How do 3 points define a plane? I was solving a combinatorics problem which asked me to find the number of planes that can be constructed from a set of 25 points such that no 4 points in the set of 25 points are co-planar and then I researched about the questions as to how many points define a plane in general and came across the following link - https://answers.yahoo.com/question/index?qid=20090930201928AAL3FeN which says 3 points are sufficient to define a plane.

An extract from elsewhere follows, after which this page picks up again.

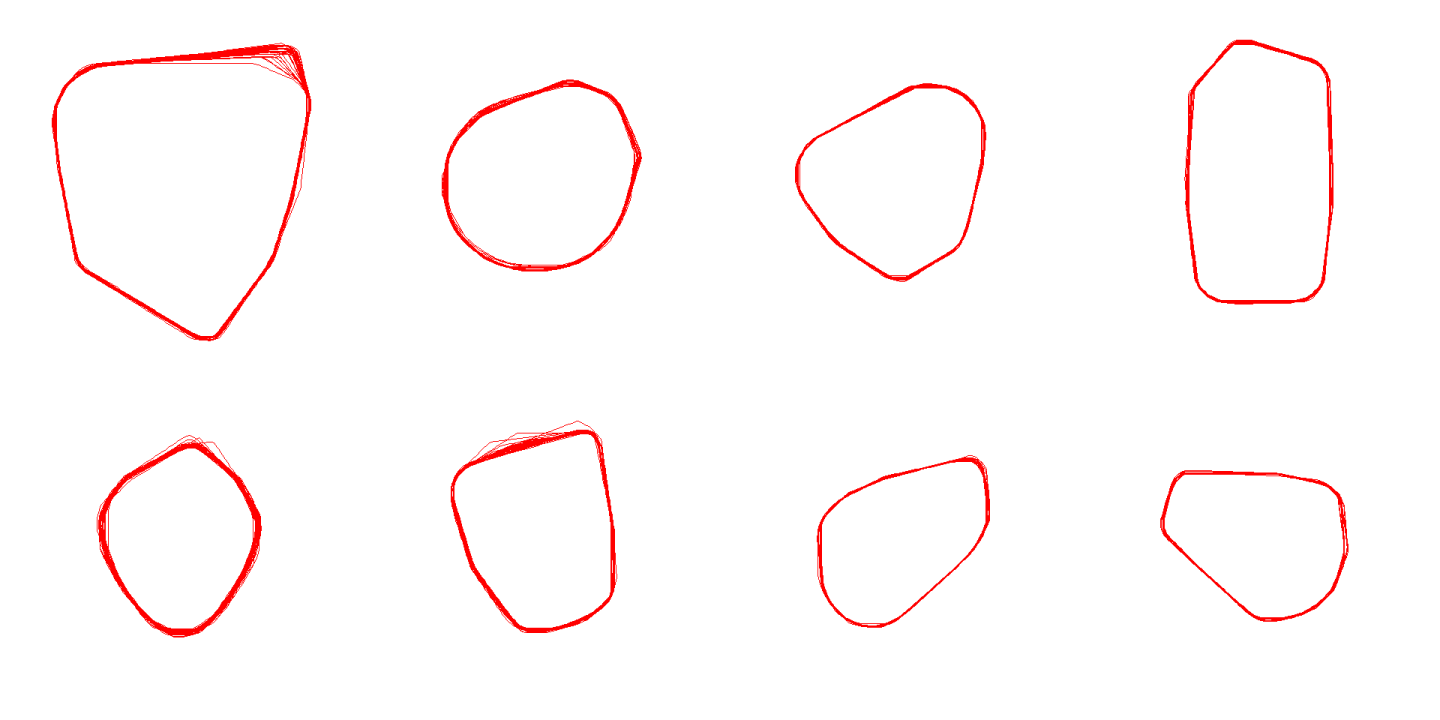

Can someone try to explain more generally using some examples as to how 3 points define a plane?
 A: If you look at the vector equation of a plane

$$P:\; \mathbf{p}+t\mathbf{u}+s\mathbf{v}$$

it's simple:  you need two vectors, $\mathbf{u},\mathbf{v}$, (linearly independent) and a point, $\mathbf{p}$. Given three points, we can take any two of them (assuming they're non collinear, which of course is necessary) and write out their coordinate differences to form vectors which we can use to write the plane. So what's the plane passing through say the points $(0,0,0), (1,0,0), (0,1,0)$?
Well, let's use the point $\mathbf{p}=(0,0,0)$ as the base point and form our direction vectors $\mathbf{u}=(1,0,0)-(0,0,0)=(1,0,0)$ and $\mathbf{v}=(1,0,0)-(0,1,0)=(1,-1,0)$ (you can pick any two of them, I chose these two for ease of computation and to illustrate the computation where both vectors don't end up looking exactly the same as the point) This gives us a plane equation:

$$P:\; t\begin{pmatrix} 1 \\ 0 \\ 0 \end{pmatrix}+s\begin{pmatrix} 1 \\ -1 \\ 0\end{pmatrix}=\{(x,y,z)\in\Bbb R^3 : x=t+s,\, y= -s,\, z=0\}$$

In more dimensions you do the same procedure, only with more coordinates. Let me demonstrate in $\Bbb R^4$ with points $(1,0,0,0),(3,0,0,0), (0,1,0,0)$ then I'll choose my base point to be $\mathbf{p}=(1,0,0,0)$ and my two direction vectors $\mathbf{u}=(3,0,0,0)-(1,0,0,0)=(2,0,0,0)$ and $\mathbf{v}=(3,0,0,0)-(0,1,0,0)=(3,-1,0,0)$ giving us
$$P:\; \begin{pmatrix} 1 \\ 0 \\ 0 \\0\end{pmatrix}+t\begin{pmatrix} 2 \\ 0 \\ 0 \\0\end{pmatrix}+s\begin{pmatrix} 3 \\-1\\ 0 \\ 0 \end{pmatrix}$$
$$=\{(x,y,z,w)\in\Bbb R^4: x=1+2t+3s,\, y= 2t-s,\, z=w=0\}.$$
Now there's a problem with $4$ points, namely the same problem with why $3$ points don't always determine a line:  if, for example, you asked what line are the points $(0,0,0),\, (1,0,0), \, (0,1,0)$ was in the first question you'd laugh at me. Why? Because there is no such line:  necessarily all points on a line have to have the same direction vector, since--by definition--a line is a set of points in $\Bbb R^n$ such that:

$$\ell:\; \mathbf{p}+t\mathbf{v}$$

for some base point, $\mathbf{p}$ and direction vector, $\mathbf{v}$.
When you have three points, and try to make all of them fit that equation, you get a system of equations that might not be solvable because there are too many restrictions, just like asking for positive numbers less than $-2$, i.e

$$\{x\in\Bbb R : x>0\text{ and } x<-2\}$$

You can ask for positive numbers (there are a TON) and you can ask for those less than $-2$, but just because you have two conditions doesn't mean they're compatible, it sometimes ends up that you some of them try and fight the others. The same is true with $4$ points:  since $3$ points determine the plane, it can be that you can pick another point in space which is not on that plane (unless you're working in $\Bbb R^2$ this is always possible). In which case, if you move your plane to include the missing points, you've got to move it away from the three you've already set up. Now, as before you can always keep three of the four, but there's no guarantee you can get them all:  most times it just isn't in the cards.
A: With 3 points defining a plane, the number of combinations is $^{25}C_3.   $ 
A surface going through 4 points has Gauss curvature positive or negative, never zero unless the fourth point is in the plane determined by the first three.